Welch: The G8 is not in any meaningful sense a Northeast Asian organization; if anything, it’s more Eurocentric. It has never taken the lead on North Korea, which is seen as a regional issue. East Asia is thick with security organs of various kinds. The Six Party talks were the preferred mechanism for trying to bring pressure to bear on North Korea — or perhaps I should say a combination of carrots and sticks—to try to get it to behave. But there is significant overlap between the G8 membership and the Six Party talks. So there is latent G8 interest. No one really wants to bring non-Asia Pacific countries to the table, however. I wouldn’t expect the G8 to take a forward role. China, the United States, and South Korea will take the lead. One good sign is that the Americans and Chinese finally seem to be on the same page with North Korea, and may now stop working at cross purposes.
On Iran, the G8 will probably say a lot in general about the importance of bolstering the non-proliferation regime and making sure that states live up to their obligations under the Non-Proliferation Treaty. But the actual diplomacy around Iran is not G8 diplomacy; it’s the United States, Russia and to some extent the European Union, with Israel in the background playing bad cop to everyone else’s good cop.

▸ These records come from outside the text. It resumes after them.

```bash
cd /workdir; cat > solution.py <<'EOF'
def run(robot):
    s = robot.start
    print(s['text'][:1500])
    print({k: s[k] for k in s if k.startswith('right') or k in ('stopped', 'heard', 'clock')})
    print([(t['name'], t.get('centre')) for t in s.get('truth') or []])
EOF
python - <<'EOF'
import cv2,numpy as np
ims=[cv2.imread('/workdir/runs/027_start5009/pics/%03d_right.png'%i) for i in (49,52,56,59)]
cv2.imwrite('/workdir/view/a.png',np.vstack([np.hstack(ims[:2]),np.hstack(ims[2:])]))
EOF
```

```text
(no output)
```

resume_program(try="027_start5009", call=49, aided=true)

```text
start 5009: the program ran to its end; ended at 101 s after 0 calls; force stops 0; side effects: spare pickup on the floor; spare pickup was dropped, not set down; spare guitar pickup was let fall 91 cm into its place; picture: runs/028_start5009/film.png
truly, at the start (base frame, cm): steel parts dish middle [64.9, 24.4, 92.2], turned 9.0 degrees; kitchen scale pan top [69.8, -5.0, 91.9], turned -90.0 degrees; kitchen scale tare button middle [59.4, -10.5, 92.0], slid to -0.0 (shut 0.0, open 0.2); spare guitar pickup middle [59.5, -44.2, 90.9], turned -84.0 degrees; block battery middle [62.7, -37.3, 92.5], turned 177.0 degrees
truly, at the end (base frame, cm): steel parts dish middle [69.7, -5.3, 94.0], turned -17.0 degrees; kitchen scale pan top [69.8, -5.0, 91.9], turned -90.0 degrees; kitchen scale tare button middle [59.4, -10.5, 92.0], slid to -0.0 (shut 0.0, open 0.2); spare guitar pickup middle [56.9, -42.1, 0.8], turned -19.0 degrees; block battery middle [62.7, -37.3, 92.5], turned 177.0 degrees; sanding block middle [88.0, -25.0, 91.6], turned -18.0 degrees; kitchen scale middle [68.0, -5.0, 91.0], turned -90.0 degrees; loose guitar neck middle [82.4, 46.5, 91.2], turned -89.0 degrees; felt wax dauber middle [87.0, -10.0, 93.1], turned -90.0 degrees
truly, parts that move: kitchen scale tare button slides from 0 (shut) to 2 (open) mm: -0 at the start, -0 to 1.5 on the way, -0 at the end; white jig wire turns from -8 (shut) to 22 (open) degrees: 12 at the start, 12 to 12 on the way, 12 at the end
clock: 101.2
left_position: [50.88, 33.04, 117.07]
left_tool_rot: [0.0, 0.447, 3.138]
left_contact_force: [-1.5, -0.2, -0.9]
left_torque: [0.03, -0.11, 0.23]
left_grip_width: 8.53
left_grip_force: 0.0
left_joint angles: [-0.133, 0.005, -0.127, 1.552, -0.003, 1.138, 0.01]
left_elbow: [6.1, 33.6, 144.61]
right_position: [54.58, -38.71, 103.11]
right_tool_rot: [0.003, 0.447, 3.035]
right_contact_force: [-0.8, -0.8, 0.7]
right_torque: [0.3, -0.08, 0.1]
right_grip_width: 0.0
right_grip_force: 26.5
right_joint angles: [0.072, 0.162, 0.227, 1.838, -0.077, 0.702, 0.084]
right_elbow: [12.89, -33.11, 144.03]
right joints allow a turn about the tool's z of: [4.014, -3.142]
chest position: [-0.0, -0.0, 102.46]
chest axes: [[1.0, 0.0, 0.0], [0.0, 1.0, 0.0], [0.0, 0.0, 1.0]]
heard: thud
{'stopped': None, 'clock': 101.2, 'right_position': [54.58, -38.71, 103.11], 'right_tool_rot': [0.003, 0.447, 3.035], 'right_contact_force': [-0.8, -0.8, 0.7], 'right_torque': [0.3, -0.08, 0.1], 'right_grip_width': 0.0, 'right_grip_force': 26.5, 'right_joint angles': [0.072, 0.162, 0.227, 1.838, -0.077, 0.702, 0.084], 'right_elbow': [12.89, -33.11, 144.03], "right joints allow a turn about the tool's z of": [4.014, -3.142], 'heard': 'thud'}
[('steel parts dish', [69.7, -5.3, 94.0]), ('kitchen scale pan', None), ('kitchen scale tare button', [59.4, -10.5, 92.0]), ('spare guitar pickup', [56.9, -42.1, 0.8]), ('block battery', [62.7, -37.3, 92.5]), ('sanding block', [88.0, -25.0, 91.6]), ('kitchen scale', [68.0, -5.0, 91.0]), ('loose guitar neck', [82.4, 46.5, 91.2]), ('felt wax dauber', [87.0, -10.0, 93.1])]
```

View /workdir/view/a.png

CIGI: Media have reported that UK Prime Minister David Cameron will make ransom paid to terrorists an issue at this summit. What progress can we expect from this effort? Separately, the UK has been highlighting the rebuilding of Somalia as a main foreign policy concern. Is there a link between the two?
Momani: Somali pirate attacks on ships passing through the Gulf of Aden and Arabian Sea remains an issue. Increasingly, there are also fears of trafficking through North Africa — for example, Libya and Mali. Officially, all countries claim that they don’t pay ransoms. We know that the Canadian government, for example, whether it does or doesn’t, has refused to acknowledge it. So it wouldn’t be hard for countries to agree to this principle, which doesn’t necessarily ensure there is compliance. Even if governments do pay out, the illusion is useful to dissuade people from using that method. I think this ransom effort is an issue that will probably see some consensus because it’s an easy one to do; no one wants to disagree, which would diminish the prospects of further kidnapping activity.

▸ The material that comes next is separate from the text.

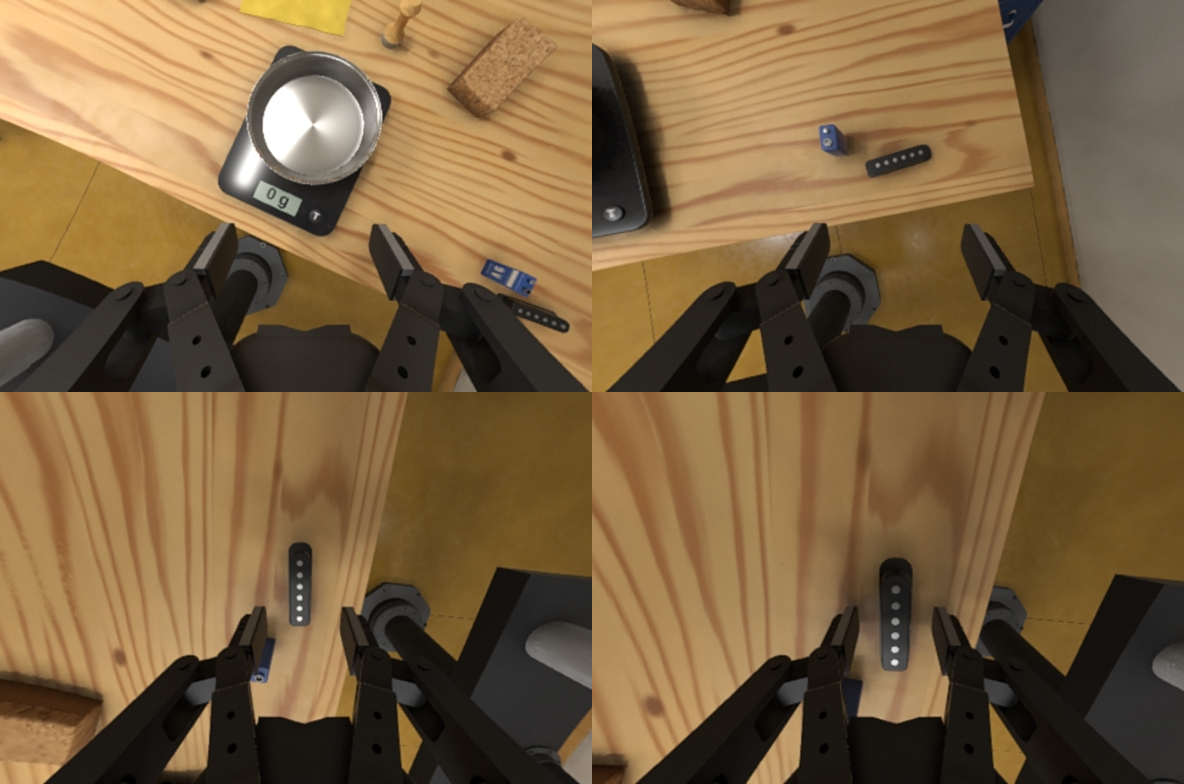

CIGI: As host, what outcome would the United Kingdom consider successful for this G8 Summit?
Welch: I think it’s important to note that we may see the G8, rather than the G20, re-emerge as the main forum for global governance, as it’s easier to get an agreement out of a smaller number of participants. The argument in favour of the G20 is that it has more of a critical mass now, in terms of total global economic output and hard military power; but you have to balance that against the larger coordination and cooperation problem. I think we may have overestimated the ripeness of the G20 to take the lead.
It’s a mistake to say there is a single UK perspective on evaluating the success of a summit. There is never just one perspective in any country. Different players in the United Kingdom will have different criteria. For Mr. Cameron, it will almost certainly be a success because he’ll get a lot of airtime, unless he or someone in his country does something really embarrassing while he’s hosting. It’s rarely a “lose situation” for those who value style over substance. Those who like to evaluate the success of a summit in terms of concrete agreements and commitments will have to wait and see. I know of no grand initiative in the works, but if there is one, it will be on one of the summit’s stated themes.
At the end of the day, crises tend to overwhelm summit themes. The themes are set well in advance. And we often see entirely different issues come up at summits. The Kananaskis Summit that Canada hosted provides a good example. Former Prime Minister Jean Chrétien wanted the summit to be about Africa, but 9/11 got in the way. We may see something similar at Lough Erne. If we do, my guess is that it will be the Middle East.